O'Keefe's work is detailed and documented and he is a serious scholar. His papers on friendship, natural desires, and wealth are all worth the time to read. But the framing in his paper on Achieving Tranquility is problematic.
O'Keefe writes that Epicurean hedonism is primarily about the reduction of pain.
That single sentence does real damage. Epicurus was explicit. Pleasure is the beginning and end of the blessed life. Not pain management. Not suffering reduction. Pleasure. Putting pain at the center rather than pleasure doesn't just shift the emphasis - it quietly imports a Buddhist or Stoic prism onto a philosophy that was built in direct opposition to both.
This isn't a minor semantic quibble. A reader who absorbs that Epicureanism is primarily about reducing pain walks away with a completely different philosophy than the one Epicurus actually taught. That framing makes Epicureanism sound like damage control for a life that is fundamentally difficult. The actual philosophy is a full throated argument that pleasure is the natural guide of every living thing from birth and that a life organized around that fact is genuinely available to anyone willing to think clearly about what they actually need.
Epicureanism keeps getting filtered through frameworks that dilute it. Buddhist suffering. Stoic virtue in disguise. Humanist civic obligation. Academic hedging that sands down the sharpest edges. O'Keefe's framing here is a milder version of the same problem. Epicurean philosophy doesn't need rehabilitation or translation into more respectable terms. It needs to be stated as Epicurus stated it.
I think O'Keefe is being entirely true to Epicurus here. The redefinition of pleasure (compared to the popular conception) as the absence of pain is front and center in the core ethical texts.

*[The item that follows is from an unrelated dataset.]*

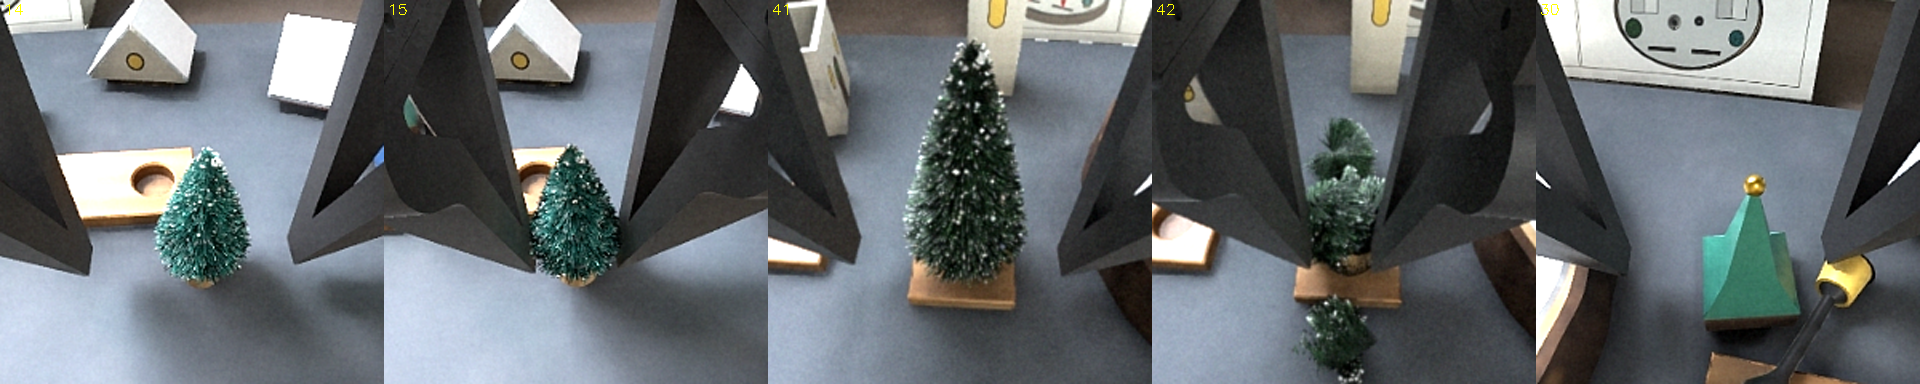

Principal Doctrine 3 states that "The greatest magnitude of pleasure possible is the removal of all suffering." The Letter to Menoeceus 128 says "Everything we do is for this purpose: the avoidance of pain in our body and fear in our mind." A few lines later comes the sentence you quote, but the full version says this: "For it is when we feel pain from the absence of pleasure that we require pleasure; when all our pain has been relieved, we need no further pleasure. This is why we say that pleasure is the beginning and end of a blessed life."
As you note, O'Keefe is a serious scholar who makes sure to document his claims well, and there is plenty of evidence for this emphasis in the original texts. The ancient Epicureans clearly talked extensively about pain management, increasing security, and reducing painful emotions, while relegating positive pleasures to minor "variation" rather than actual amplification of happiness.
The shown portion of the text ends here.